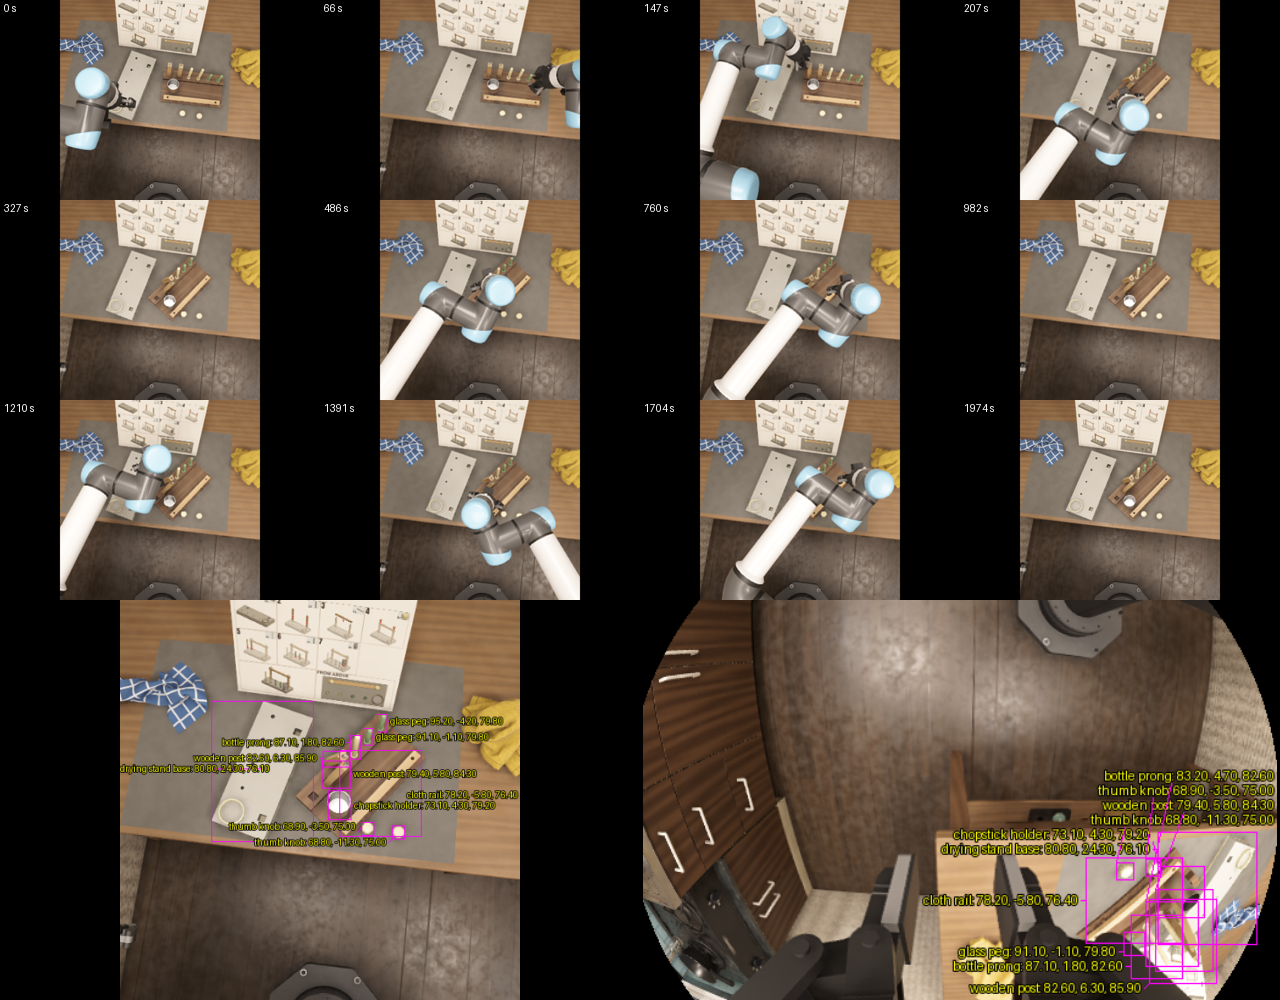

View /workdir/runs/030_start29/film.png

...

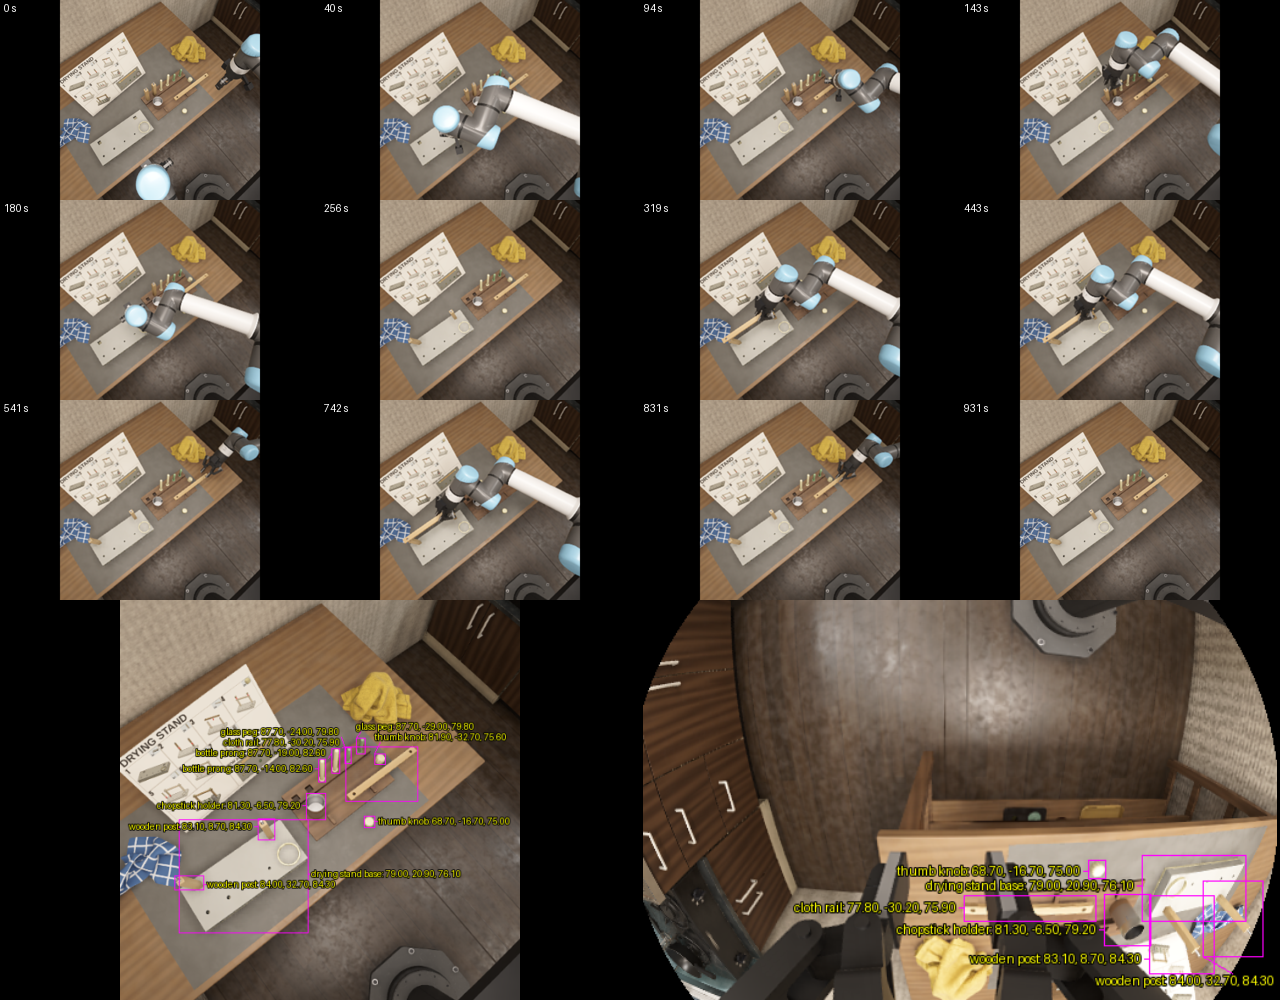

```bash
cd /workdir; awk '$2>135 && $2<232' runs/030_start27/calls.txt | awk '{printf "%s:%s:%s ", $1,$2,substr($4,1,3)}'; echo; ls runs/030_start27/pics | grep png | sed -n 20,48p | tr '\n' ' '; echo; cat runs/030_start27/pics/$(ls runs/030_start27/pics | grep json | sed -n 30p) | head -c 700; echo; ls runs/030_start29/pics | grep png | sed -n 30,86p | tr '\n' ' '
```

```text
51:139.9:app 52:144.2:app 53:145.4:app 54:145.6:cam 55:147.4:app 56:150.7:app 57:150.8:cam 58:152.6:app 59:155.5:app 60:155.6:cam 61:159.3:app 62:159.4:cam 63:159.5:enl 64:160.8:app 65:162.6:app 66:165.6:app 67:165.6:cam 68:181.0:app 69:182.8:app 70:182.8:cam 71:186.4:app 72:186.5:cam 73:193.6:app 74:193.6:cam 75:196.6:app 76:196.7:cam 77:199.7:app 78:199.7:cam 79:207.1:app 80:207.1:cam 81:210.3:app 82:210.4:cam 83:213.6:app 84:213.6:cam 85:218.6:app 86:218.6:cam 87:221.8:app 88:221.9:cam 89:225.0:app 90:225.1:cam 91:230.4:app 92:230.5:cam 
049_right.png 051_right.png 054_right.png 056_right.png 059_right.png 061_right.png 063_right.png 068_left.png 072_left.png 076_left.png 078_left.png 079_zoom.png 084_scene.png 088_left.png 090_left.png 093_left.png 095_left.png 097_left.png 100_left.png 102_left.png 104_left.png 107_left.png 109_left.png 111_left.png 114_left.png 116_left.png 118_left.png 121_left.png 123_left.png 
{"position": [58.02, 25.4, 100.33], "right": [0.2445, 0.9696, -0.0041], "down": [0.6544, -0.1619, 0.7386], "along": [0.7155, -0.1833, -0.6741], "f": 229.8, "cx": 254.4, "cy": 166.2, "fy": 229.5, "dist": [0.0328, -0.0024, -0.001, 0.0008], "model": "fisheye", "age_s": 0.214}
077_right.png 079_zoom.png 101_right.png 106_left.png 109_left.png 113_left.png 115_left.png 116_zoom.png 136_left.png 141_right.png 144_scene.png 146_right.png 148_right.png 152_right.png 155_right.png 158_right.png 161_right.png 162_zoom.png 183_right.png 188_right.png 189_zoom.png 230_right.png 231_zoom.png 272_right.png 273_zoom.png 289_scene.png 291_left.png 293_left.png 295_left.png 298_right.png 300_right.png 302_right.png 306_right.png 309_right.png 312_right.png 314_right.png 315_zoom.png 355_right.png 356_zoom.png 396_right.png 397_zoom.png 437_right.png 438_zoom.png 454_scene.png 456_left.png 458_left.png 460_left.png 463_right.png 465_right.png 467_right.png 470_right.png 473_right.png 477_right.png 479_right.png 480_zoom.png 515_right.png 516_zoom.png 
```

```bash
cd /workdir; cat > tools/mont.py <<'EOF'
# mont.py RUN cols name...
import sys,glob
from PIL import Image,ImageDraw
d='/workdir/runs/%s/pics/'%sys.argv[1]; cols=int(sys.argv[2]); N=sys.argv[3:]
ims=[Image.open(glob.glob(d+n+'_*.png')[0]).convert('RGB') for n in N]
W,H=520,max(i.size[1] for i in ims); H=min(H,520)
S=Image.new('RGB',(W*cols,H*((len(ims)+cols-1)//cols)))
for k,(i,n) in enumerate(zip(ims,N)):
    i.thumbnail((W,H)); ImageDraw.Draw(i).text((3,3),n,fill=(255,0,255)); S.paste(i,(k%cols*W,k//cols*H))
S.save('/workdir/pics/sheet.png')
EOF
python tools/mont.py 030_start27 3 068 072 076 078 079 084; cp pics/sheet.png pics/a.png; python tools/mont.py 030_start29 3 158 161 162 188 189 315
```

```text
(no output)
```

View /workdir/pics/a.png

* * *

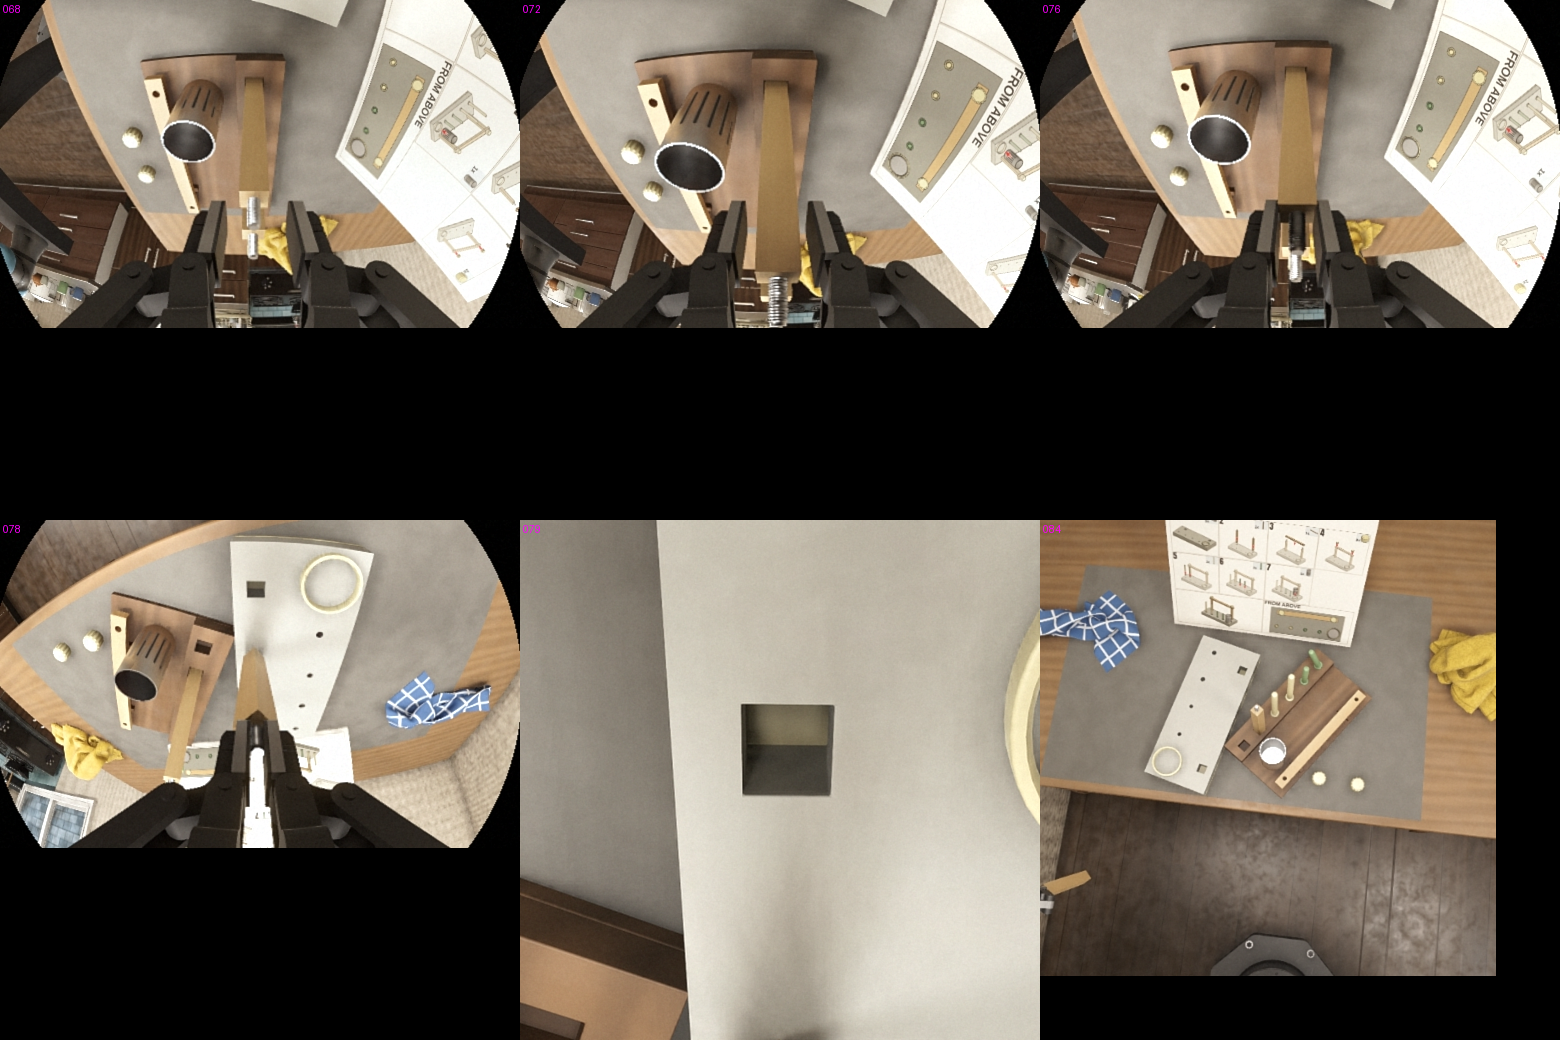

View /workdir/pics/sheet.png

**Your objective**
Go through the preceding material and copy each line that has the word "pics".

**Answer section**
cd /workdir; awk '$2>135 && $2<232' runs/030_start27/calls.txt | awk '{printf "%s:%s:%s ", $1,$2,substr($4,1,3)}'; echo; ls runs/030_start27/pics | grep png | sed -n 20,48p | tr '\n' ' '; echo; cat runs/030_start27/pics/$(ls runs/030_start27/pics | grep json | sed -n 30p) | head -c 700; echo; ls runs/030_start29/pics | grep png | sed -n 30,86p | tr '\n' ' '
d='/workdir/runs/%s/pics/'%sys.argv[1]; cols=int(sys.argv[2]); N=sys.argv[3:]
S.save('/workdir/pics/sheet.png')
python tools/mont.py 030_start27 3 068 072 076 078 079 084; cp pics/sheet.png pics/a.png; python tools/mont.py 030_start29 3 158 161 162 188 189 315
View /workdir/pics/a.png
View /workdir/pics/sheet.png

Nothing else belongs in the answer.